La Suisse devrait adhérer à la convention de l'Organisation internationale du travail sur la protection de la maternité, qui garantit notamment la rémunération des pauses d'allaitement.

Le droit suisse correspond largement aux termes de la convention, sauf pour la rémunération des pauses pour les femmes qui allaitent. La question n'est pas réglée de manière exhaustive dans le droit du travail et il n'y a pas de jurisprudence du Tribunal fédéral permettant de trancher la question.

L'UDC a proposé de refuser d'entrer en matière. La pratique de l'allaitement durant le travail s'est développée dans le pays de manière autonome et s'est alignée sur les conventions internationales. Il n'y a donc pas besoin de modifier notre droit, a plaidé en vain Toni Bortoluzzi (UDC/ZH).

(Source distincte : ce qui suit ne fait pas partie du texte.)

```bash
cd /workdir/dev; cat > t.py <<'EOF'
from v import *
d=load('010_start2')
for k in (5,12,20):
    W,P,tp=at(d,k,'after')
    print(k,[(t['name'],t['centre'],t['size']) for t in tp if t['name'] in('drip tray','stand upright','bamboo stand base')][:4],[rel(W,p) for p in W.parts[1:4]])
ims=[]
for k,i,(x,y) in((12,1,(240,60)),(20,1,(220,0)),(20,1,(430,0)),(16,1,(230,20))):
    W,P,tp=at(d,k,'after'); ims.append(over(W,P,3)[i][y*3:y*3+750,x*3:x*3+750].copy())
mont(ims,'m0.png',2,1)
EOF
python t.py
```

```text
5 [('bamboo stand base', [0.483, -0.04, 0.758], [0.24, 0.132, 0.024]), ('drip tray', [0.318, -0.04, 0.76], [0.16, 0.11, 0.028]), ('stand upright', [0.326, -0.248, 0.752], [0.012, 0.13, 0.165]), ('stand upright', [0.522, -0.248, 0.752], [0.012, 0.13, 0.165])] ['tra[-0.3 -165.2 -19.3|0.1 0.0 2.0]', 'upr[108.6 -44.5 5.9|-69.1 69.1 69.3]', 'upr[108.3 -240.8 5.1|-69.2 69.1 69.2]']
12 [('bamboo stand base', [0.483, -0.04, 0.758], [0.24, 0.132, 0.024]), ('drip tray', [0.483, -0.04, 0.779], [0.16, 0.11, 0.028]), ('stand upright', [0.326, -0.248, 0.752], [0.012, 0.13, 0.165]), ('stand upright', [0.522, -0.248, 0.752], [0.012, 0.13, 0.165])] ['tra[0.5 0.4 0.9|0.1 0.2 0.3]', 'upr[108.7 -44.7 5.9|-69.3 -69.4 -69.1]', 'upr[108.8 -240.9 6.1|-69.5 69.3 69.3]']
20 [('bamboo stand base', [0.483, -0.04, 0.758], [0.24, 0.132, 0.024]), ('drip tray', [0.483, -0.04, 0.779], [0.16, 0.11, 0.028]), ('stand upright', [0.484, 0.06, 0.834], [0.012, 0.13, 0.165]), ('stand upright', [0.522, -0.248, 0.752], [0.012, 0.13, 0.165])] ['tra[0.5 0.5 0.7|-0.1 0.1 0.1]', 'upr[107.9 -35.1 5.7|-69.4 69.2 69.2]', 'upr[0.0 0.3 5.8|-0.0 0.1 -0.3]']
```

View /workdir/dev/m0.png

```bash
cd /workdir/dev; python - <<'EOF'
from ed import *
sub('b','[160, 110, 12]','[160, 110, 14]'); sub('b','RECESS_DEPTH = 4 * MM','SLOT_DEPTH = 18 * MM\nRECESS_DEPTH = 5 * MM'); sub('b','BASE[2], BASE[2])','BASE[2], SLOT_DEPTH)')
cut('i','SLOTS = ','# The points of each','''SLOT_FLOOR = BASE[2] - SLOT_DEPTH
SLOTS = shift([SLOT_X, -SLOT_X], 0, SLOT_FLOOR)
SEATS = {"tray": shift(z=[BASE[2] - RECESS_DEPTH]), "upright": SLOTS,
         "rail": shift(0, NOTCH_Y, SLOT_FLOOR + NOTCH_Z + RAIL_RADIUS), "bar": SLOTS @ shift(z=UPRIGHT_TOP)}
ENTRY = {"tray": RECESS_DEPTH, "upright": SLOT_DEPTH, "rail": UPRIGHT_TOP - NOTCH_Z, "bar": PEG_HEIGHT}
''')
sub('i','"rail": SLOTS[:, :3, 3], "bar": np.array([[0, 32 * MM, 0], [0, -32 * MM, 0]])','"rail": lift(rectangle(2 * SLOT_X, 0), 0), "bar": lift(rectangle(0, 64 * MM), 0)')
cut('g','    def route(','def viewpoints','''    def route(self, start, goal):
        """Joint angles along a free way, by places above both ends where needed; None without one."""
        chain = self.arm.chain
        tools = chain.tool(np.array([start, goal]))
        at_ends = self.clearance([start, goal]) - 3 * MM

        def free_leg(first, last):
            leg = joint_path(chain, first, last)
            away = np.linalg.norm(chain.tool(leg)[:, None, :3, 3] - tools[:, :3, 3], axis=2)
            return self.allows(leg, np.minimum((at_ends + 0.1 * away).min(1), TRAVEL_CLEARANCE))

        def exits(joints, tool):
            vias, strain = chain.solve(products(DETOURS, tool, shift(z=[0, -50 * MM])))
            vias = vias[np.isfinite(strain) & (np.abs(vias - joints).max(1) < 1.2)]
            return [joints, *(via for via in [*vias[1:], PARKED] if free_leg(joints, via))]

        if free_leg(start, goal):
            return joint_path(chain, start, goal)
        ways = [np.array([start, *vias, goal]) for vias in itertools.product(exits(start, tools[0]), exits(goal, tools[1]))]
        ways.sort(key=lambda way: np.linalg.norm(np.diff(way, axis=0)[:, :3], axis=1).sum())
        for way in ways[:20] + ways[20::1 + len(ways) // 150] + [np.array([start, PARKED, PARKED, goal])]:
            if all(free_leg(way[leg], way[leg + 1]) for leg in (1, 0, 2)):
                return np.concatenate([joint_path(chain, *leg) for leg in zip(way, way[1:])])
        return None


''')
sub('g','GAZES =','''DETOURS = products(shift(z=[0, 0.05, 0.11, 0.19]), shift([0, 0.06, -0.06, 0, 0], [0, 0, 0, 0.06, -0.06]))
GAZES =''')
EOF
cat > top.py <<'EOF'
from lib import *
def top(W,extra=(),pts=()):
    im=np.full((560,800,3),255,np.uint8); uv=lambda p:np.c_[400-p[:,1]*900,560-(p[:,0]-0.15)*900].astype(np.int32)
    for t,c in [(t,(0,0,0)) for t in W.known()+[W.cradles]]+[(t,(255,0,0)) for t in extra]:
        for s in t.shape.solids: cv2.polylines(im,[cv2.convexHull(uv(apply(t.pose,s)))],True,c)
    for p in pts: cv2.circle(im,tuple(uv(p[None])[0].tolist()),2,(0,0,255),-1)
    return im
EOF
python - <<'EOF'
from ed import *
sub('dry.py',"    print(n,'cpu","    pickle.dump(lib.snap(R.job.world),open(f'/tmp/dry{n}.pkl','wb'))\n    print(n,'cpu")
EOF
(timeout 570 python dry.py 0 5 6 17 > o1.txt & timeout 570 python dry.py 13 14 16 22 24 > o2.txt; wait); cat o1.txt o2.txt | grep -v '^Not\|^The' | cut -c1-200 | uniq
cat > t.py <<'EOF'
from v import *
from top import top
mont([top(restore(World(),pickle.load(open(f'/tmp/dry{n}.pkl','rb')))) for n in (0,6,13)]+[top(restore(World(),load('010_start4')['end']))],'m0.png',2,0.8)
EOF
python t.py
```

Seuls 22 des 183 pays membres de l'OIT l'ont ratifiée et son contenu n'est pas clair, a ajouté le Zurichois. Ultime argument auquel la majorité n'a pas été sensible: les employeurs, en Suisse, sont contre la ratification.

Ordonnance à modifier

L'ordonnance sur le travail devrait donc être modifiée pour garantir le paiement des pauses d'allaitement. La commission de la sécurité sociale du National voulait d'abord modifier la loi sur le travail, mais le Conseil fédéral a estimé que c'était superflu et la commission et le plénum se sont ralliés à cet avis.

Le Conseil fédéral compte déposer l'instrument de ratification de la convention dès que l'ordonnance aura été adaptée. Il espère que les travaux nécessaires auront abouti d'ici la mi-2013. Le Conseil des Etats doit encore se prononcer sur ce projet issu d'une initiative parlementaire de Liliane Maury Pasquier (PS/GE).